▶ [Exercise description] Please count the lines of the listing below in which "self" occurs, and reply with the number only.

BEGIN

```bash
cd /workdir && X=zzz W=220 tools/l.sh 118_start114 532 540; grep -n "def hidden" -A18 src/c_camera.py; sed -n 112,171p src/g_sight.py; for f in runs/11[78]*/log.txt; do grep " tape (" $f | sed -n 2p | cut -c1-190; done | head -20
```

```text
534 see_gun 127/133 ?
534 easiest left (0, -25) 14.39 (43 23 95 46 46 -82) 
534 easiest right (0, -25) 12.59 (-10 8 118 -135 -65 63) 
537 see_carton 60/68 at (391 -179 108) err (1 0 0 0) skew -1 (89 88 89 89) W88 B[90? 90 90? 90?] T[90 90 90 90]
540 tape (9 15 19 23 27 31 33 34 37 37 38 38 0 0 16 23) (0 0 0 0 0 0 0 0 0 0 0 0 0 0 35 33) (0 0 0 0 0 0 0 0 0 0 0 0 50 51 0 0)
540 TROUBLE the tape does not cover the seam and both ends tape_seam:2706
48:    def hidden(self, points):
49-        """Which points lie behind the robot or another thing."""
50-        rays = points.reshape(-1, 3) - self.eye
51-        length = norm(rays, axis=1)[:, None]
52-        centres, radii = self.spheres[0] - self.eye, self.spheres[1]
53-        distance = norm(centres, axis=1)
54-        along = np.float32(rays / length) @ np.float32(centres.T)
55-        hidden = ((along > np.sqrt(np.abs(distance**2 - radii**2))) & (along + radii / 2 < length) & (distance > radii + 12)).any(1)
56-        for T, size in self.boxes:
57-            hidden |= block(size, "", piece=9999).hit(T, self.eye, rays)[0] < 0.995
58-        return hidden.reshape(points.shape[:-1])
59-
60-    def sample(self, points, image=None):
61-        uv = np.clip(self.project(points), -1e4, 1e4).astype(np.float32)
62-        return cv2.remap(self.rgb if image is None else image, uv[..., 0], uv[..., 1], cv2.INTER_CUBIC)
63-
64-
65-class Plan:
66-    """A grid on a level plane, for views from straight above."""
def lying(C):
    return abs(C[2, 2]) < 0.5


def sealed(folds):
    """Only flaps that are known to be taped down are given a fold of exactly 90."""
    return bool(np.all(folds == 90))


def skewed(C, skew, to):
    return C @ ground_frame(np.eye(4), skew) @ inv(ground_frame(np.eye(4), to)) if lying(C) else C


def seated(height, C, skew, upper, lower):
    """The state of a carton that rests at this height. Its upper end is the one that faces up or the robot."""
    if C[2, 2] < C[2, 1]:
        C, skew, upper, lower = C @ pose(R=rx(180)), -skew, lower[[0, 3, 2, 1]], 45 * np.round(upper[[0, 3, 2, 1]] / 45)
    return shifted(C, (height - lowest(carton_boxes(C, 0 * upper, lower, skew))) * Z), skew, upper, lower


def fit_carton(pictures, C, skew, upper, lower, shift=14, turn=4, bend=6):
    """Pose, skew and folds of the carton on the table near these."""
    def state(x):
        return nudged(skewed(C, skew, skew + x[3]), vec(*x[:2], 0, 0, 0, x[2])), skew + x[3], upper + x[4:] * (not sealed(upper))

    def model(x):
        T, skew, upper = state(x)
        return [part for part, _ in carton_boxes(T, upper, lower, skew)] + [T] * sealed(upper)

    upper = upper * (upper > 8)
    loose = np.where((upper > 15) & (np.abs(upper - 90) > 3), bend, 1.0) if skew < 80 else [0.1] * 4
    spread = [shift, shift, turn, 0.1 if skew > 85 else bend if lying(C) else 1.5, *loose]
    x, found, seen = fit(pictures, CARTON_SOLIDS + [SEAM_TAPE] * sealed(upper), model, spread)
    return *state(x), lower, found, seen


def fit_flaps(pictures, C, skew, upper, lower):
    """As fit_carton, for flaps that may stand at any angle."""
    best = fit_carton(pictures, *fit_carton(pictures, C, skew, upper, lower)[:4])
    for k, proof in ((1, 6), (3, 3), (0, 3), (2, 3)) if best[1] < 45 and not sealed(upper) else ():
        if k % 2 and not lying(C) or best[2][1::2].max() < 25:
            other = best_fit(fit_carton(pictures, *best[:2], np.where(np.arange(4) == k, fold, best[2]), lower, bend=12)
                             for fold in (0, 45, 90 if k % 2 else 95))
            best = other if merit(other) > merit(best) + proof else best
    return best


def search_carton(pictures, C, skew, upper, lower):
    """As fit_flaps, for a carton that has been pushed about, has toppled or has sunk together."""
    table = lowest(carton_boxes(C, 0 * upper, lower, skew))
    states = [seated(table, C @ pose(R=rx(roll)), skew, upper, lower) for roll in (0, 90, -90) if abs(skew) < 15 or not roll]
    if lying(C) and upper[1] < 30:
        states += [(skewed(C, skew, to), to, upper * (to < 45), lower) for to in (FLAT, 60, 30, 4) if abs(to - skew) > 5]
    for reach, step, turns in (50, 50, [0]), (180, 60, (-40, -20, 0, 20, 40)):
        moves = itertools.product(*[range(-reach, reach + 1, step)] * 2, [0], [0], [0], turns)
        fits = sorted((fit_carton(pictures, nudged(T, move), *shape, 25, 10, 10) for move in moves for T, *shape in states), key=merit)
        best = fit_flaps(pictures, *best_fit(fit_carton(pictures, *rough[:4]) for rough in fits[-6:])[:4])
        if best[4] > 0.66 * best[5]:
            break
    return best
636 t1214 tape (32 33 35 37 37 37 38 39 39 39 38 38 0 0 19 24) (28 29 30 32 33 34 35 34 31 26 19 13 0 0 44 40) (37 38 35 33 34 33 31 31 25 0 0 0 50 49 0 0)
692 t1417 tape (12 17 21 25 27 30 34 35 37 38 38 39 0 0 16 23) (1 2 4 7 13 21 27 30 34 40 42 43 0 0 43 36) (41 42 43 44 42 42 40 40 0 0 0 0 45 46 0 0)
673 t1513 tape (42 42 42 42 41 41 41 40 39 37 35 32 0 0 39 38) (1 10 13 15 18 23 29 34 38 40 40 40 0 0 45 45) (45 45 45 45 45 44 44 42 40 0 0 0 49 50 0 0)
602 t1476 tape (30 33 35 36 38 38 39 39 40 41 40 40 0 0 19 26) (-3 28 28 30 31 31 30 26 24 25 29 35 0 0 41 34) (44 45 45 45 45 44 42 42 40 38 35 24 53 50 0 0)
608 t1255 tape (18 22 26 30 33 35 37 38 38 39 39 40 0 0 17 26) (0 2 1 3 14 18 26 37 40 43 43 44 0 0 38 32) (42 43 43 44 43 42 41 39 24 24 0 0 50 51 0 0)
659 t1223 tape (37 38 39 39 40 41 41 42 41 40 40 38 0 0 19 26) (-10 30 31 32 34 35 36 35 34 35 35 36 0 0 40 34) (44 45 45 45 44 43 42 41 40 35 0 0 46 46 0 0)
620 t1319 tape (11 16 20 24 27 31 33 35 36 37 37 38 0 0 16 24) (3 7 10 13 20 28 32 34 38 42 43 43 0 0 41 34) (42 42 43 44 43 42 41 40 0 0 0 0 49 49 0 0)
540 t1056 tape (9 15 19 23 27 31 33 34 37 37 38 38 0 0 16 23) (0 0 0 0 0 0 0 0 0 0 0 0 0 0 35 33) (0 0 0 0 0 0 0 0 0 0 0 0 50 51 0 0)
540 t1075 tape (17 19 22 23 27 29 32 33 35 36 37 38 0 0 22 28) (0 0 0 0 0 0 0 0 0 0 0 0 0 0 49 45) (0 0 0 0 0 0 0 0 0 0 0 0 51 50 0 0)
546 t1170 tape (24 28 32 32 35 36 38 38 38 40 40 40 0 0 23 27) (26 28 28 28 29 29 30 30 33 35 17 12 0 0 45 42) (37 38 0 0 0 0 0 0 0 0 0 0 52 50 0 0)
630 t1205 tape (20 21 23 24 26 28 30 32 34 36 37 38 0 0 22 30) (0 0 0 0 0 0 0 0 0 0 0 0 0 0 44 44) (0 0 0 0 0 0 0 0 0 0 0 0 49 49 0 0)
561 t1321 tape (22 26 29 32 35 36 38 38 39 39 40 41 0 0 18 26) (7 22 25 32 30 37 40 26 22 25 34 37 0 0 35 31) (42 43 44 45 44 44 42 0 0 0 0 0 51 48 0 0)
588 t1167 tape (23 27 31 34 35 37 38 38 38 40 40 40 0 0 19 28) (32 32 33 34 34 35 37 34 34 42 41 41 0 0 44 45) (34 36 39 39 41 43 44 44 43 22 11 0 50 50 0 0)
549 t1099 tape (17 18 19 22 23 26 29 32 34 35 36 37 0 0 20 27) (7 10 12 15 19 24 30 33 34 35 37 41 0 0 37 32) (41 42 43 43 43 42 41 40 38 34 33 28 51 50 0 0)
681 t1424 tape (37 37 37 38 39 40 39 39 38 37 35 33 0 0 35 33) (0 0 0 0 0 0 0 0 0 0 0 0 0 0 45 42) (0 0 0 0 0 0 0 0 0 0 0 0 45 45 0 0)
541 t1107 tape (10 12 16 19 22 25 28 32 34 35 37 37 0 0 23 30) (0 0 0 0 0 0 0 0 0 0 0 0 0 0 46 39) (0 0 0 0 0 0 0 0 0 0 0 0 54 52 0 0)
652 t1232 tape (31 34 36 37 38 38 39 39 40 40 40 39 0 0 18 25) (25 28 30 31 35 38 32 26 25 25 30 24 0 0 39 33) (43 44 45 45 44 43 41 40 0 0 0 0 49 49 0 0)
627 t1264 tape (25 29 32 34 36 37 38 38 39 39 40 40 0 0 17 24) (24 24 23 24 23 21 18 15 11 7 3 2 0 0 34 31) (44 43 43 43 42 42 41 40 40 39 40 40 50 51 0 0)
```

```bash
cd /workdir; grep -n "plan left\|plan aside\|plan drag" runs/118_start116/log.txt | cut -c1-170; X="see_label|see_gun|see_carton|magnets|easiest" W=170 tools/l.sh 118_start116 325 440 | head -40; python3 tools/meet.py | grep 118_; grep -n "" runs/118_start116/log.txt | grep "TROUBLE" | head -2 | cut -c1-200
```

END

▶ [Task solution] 8